Keemo on December 3, 2010 at 8:38 AM
Nice try in trying to villify Ryan, by being surprised about his NO Vote. He is keenly aware that we can do better, understanding that the American people are still not completely at their breaking point, when that they comes we won’t need a commission.
conservador on December 3, 2010 at 8:40 AM
No one respects Paul Ryan more than I do; and I agree with his basic judgment that the commission draft does too little on health care, but does reasonably well with Social Security and discretionary spending reductions. The tax reform outline has some good things, too (eliminating deductions in exchange for a reduction in rates for everyone).
Having said that, I would have advocated for a “yes” vote. The “no-action” scenario is terrible from a fiscal conservative perspective. Better to keep this train moving and try to improve it.
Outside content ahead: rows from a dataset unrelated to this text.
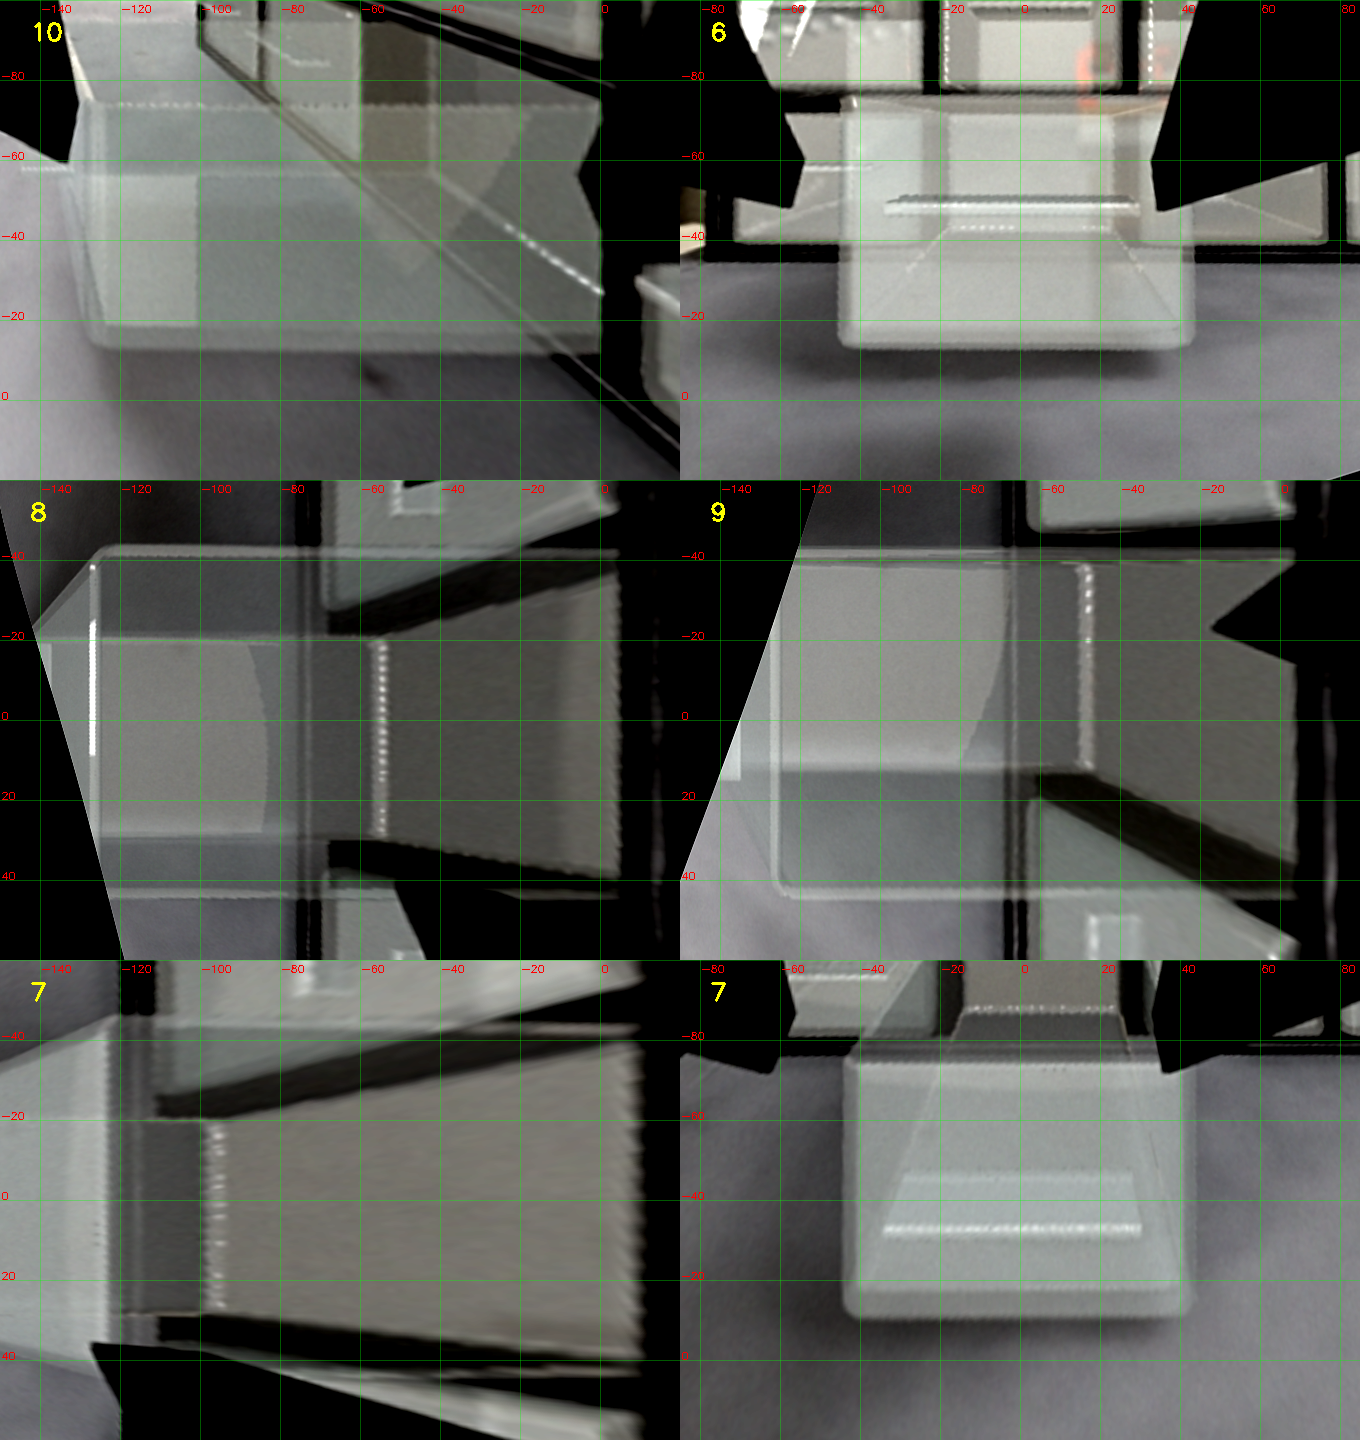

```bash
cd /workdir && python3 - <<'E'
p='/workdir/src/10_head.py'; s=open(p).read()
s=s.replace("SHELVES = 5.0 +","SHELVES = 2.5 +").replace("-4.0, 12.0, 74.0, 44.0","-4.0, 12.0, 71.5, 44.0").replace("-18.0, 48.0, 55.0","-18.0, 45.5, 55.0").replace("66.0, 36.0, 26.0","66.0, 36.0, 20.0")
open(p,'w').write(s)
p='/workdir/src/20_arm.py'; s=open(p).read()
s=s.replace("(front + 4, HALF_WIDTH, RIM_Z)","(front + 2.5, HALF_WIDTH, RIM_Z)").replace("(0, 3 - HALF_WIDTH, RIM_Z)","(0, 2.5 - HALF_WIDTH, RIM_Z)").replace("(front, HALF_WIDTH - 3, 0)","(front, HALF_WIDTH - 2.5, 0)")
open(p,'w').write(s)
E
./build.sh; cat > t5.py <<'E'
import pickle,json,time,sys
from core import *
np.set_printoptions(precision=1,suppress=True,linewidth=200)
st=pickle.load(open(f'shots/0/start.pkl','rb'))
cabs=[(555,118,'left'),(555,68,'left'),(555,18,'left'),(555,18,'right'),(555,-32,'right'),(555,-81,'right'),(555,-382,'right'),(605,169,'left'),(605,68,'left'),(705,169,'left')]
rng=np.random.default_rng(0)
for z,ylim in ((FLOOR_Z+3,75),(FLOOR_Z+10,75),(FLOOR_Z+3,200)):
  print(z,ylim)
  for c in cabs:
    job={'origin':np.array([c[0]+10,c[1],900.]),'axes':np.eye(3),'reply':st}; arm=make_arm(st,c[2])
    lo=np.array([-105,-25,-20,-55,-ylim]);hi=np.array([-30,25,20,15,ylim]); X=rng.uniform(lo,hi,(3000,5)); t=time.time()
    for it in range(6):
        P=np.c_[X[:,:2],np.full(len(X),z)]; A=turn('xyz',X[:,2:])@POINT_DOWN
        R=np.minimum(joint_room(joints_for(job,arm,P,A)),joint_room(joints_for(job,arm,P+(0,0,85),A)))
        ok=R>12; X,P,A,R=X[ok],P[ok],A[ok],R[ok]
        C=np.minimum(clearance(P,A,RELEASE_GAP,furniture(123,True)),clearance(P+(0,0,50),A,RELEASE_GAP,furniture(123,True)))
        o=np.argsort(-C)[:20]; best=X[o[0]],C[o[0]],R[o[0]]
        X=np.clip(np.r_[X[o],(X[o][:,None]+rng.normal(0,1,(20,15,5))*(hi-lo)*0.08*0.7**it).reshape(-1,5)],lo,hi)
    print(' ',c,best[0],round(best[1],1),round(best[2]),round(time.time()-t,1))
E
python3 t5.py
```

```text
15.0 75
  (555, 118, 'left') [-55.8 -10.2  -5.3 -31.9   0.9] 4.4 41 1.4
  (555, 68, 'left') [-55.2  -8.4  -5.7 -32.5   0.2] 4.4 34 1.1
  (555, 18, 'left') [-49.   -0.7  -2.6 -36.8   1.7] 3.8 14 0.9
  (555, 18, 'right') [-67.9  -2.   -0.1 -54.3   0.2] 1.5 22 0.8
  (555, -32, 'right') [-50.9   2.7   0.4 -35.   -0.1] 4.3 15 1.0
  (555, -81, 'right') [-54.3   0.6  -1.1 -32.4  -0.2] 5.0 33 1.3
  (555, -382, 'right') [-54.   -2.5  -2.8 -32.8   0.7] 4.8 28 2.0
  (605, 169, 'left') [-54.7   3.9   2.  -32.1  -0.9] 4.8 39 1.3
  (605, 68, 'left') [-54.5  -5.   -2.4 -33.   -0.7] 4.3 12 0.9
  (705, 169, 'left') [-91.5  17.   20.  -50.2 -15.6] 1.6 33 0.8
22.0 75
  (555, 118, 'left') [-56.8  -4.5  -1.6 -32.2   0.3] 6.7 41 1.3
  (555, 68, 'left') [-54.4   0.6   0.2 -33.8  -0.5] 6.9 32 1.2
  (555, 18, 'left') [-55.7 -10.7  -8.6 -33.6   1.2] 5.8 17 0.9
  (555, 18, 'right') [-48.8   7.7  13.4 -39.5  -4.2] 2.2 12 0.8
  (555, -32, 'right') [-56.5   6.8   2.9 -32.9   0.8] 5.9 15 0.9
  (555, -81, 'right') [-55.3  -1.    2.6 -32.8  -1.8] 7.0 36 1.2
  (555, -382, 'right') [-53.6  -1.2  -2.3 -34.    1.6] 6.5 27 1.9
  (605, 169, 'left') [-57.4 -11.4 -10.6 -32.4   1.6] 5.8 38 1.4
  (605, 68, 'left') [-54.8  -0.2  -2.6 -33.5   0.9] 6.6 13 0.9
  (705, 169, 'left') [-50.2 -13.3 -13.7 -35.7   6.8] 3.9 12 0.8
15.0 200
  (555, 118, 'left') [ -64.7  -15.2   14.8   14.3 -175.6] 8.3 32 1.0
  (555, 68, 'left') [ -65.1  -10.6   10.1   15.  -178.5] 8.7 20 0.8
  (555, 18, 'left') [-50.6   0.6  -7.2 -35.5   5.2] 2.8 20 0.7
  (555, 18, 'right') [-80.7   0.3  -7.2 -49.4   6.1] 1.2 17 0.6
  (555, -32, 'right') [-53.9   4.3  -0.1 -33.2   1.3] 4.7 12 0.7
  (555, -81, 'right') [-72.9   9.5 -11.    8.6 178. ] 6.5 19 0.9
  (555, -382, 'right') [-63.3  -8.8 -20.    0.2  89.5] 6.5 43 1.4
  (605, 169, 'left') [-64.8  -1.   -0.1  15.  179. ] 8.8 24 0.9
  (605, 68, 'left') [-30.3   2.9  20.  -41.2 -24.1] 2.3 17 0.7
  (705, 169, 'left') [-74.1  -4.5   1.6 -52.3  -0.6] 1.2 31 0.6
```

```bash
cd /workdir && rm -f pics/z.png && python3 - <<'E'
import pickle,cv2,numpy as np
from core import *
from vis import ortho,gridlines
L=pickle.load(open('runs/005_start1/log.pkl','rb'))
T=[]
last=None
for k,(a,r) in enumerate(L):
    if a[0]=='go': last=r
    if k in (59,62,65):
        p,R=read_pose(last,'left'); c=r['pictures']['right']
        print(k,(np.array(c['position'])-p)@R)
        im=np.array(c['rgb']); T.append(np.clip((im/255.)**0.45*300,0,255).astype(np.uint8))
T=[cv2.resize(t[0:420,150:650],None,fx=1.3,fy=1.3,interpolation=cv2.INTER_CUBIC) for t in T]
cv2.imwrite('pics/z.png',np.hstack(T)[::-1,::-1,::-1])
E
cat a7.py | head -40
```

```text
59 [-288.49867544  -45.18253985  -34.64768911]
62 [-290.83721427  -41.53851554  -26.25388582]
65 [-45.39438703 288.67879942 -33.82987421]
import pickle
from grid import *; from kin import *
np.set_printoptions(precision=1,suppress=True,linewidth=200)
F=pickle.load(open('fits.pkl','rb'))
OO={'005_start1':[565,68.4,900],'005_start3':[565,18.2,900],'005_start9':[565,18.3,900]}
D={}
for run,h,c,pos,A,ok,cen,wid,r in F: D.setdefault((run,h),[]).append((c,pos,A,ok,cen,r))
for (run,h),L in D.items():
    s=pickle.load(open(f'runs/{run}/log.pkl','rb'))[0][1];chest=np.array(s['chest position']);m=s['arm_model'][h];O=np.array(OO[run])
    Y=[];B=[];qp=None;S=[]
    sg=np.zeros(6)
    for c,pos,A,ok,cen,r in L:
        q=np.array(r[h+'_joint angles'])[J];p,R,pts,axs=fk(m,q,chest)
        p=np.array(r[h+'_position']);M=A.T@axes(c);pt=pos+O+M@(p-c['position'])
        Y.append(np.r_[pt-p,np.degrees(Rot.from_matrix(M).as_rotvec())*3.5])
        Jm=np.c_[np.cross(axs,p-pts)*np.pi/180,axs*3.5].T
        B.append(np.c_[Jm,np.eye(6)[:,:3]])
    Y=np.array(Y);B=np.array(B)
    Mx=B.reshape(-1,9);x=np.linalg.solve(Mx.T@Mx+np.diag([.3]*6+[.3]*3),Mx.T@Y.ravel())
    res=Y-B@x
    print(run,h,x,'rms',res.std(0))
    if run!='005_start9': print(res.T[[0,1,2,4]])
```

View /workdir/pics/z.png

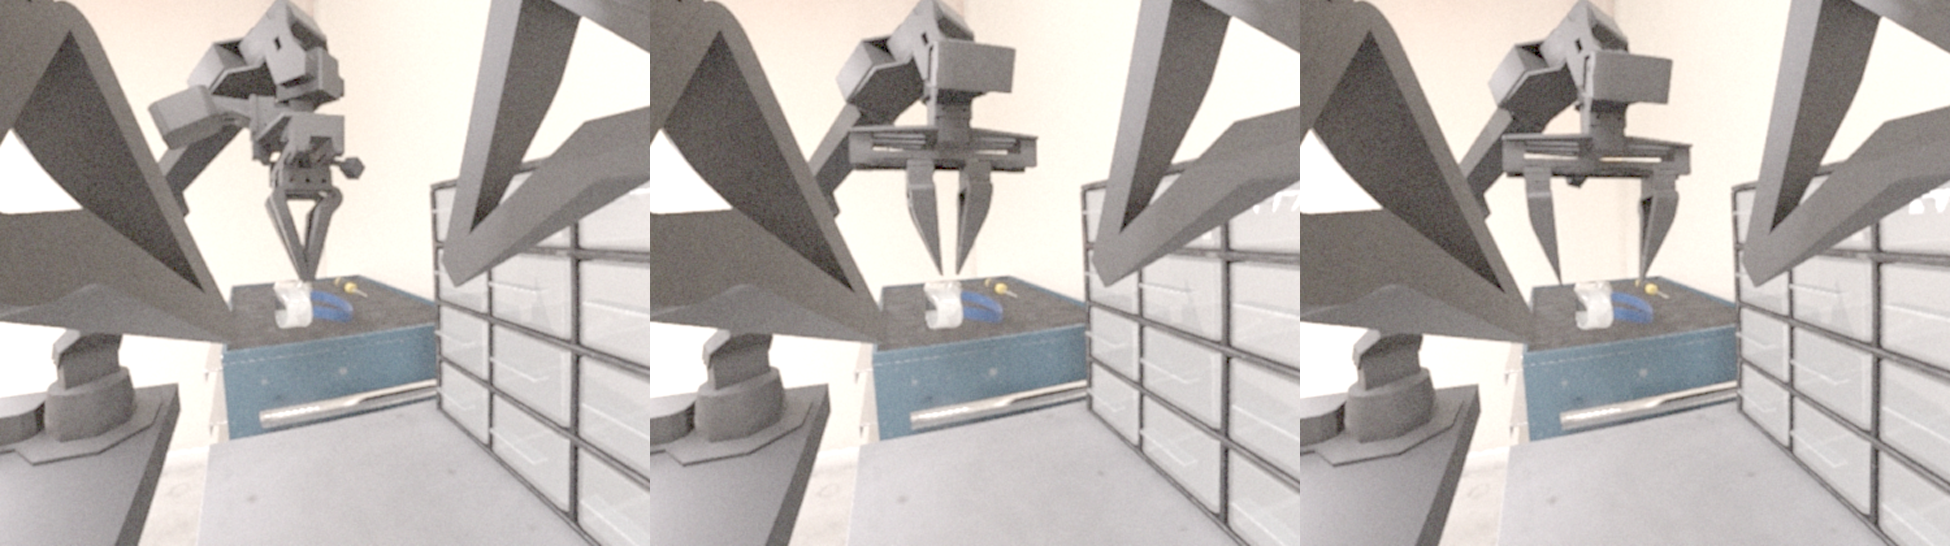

Ryan has stated that many of the commission’s good ideas will be reflected in Congressional Republican budget proposals, so his “no” vote will hopefully not put an end to the positive possibilities here.
Chuckles3 on December 3, 2010 at 8:53 AM
Crapo and Coburn were just on TV saying the report is the best chance to start to solve the problem. Sorry, but as members of Congress, Crapo and Coburn ARE the problem. Why on earth should we let them muck things up again? Paul Ryan is the only one who is making any sense. Everyone else around the table might as well be talking baby talk.
Mr. Grump on December 3, 2010 at 9:22 AM
I like Ryan a lot (probably my favorite guy in the House at the moment) but I’m torn about this. It could be a starting point that could receive further modification with Ryan’s help in the future. He could always vote “no” later if the improvements didn’t pass.
I am really interested to see what he and Rivlin came up with on HCR.
DrSteve on December 3, 2010 at 9:26 AM
Settling for less has gotten us to where we are today.
I vote to hold out til the whole thing collapses.
Give not one inch into any of this insanity.
We need to stop begging for scraps.
Badger40 on December 3, 2010 at 10:43 AM
If Coburn would stop bullshitting about “sacrifice” and plainly say we’ve got to eliminate entitlements for all but the truly helpless then I’d be impressed.
As Boehner might put it Coburn’s “sacrifice” is a subjective pile of crap.
rcl on December 3, 2010 at 1:42 PM
I think you misunderstand Mr Ryan if you think he wants something like Obamacare.
Mr Ryan understands that we can’t eliminate Medicare overnight. The idea is to stabilize the needs of those currently enrolled and create a better future for those coming down the line. This involves putting control of the money in the hands of the individual; where they chose where to spend their health care dollars. In addition, something needs to be done about govt reimbursement for Medicare. As more doctors are refusing, those patients will have little or no choices in providers. It’s not the patients fault, it is the consequence of the bureaucracy.
If Doctors were food, this is what Michelle Obama would refer to as a “desert” situation.
The challenge is in finding a balance of just the right amount of govt involvement in health care. I’m a less is better person as is Mr Ryan I derive.
DWB on December 3, 2010 at 2:52 PM
There’s no legitimate reason for Stern to even be on the panel in the first place.